Coaxially grafting conjugated microporous polymers containing single-atom cobalt catalysts to carbon nanotubes enhances sulfur cathode reaction kinetics

Abstract

Conjugated microporous polymers (CMPs) hold great potential for use in energy related applications due to their extended π-conjugated structures, tunable pore sizes, and modular molecular functionalities. Herein, we report a novel composite material (labeled as Co-CMP-MWNTs) that consists of a CMP containing Co single-atom catalysts (Co SACs) and being coaxially grafted to multi-walled carbon nanotubes (MWNTs), and show that the material synergistically promotes the cathode reaction kinetics in lithium−sulfur (Li−S) batteries. The Co-CMP-MWNTs are synthesized by coupling 2,4,6-tris(4-ethynylphenyl)-1,3,5-triazine to a dibromobipyridine-Co complex in the presence of bromopyrimidinyl-functionalized MWNTs. The composite features a conductive MWNT-based core and a CMP-based shell that contains nitrogen as well as Co. Cs-corrected high-resolution transmission electron microscopy and X-ray absorption near-edge structure (XANES) spectroscopy reveal that the Co species exist as single atoms. Additional XANES data coupled with density functional theory calculations elucidate the adsorption interactions formed between the Co SACs and various sulfur species as well as their electrocatalytic effects.

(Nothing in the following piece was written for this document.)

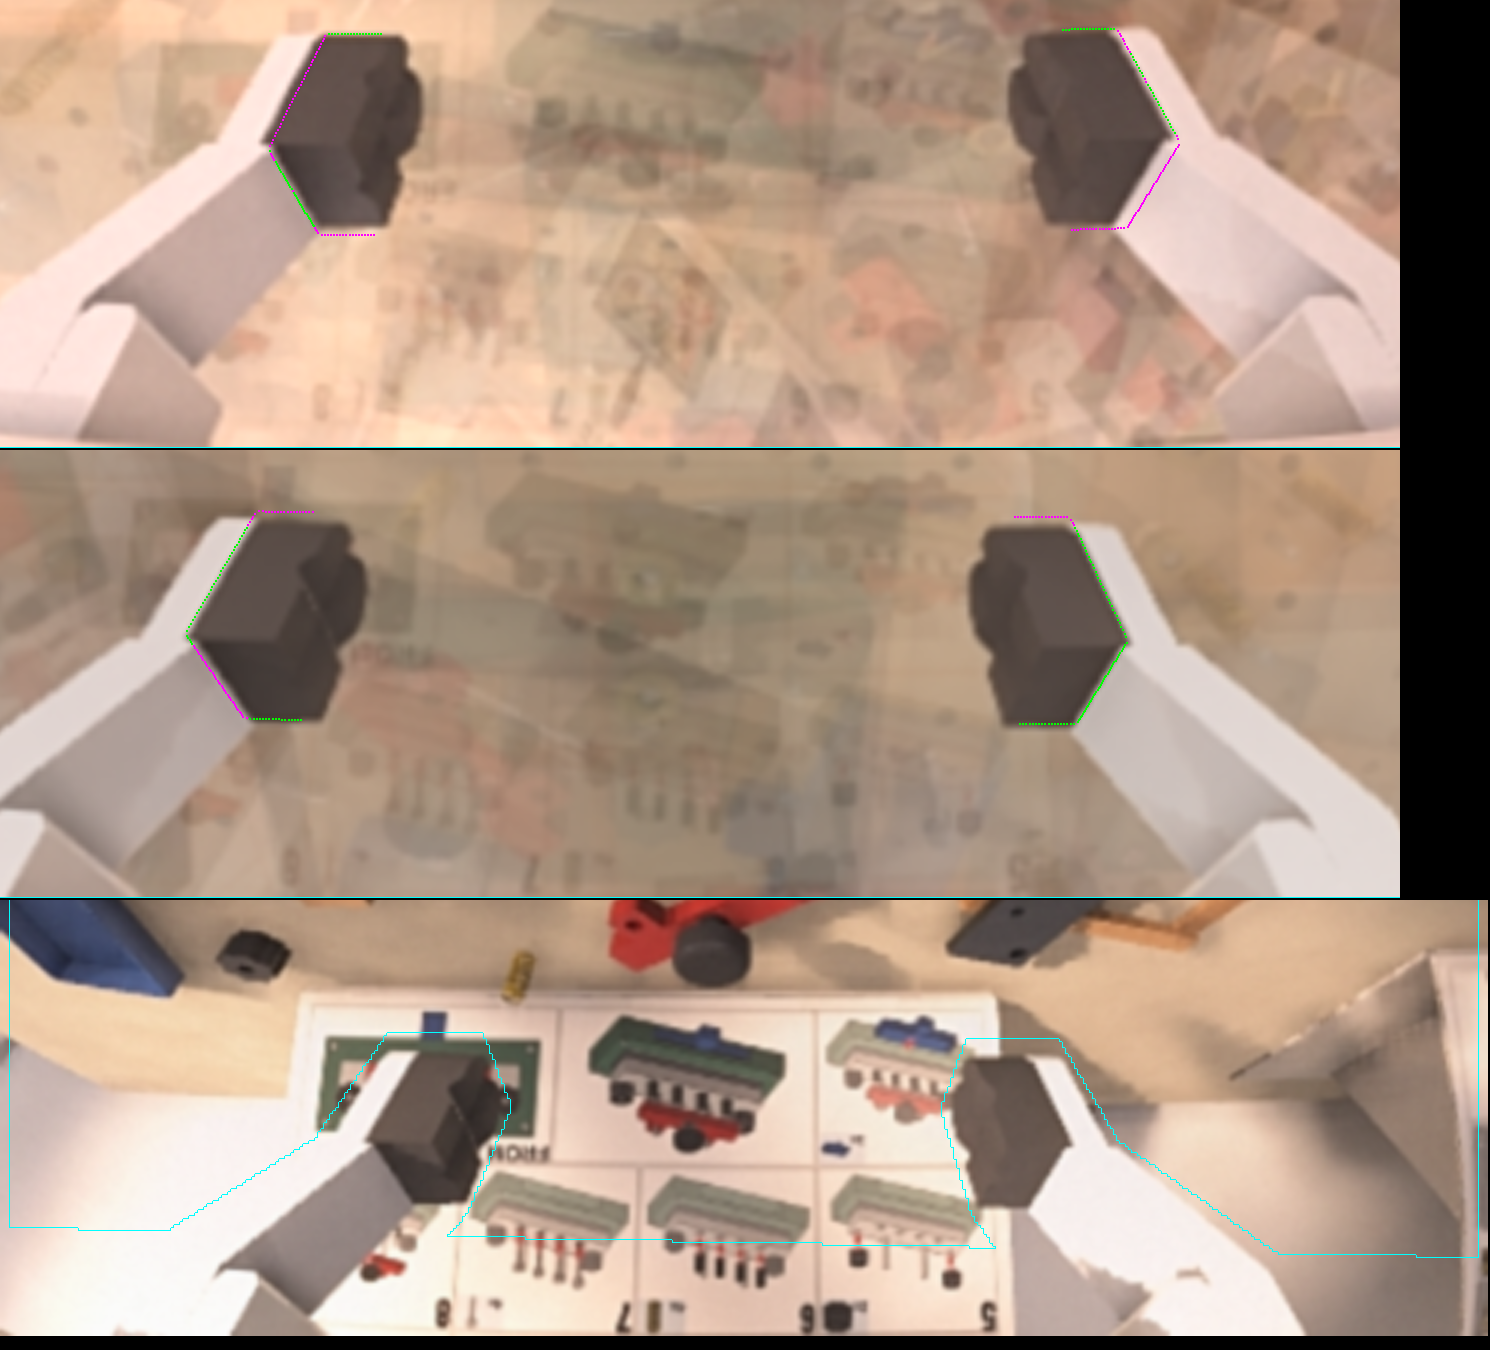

Li−S cells prepared using Co-CMP-MWNTs as a cathode host material exhibit excellent performance in terms of specific capacity (1485 mA h g−1 at 0.1 C), rate capability (602 mA h g−1 at 3 C), and cycling stability (510 mA h g−1 at 0.5 C after 1000 cycles, which corresponds to a capacity decay of 0.050% per cycle). Collectively, the results demonstrate that SACs can be prepared under benign conditions and used to enhance sulfur cathode reaction kinetics. The methodology described may be extended to enable the use of SACs in other contemporary energy conversion technologies.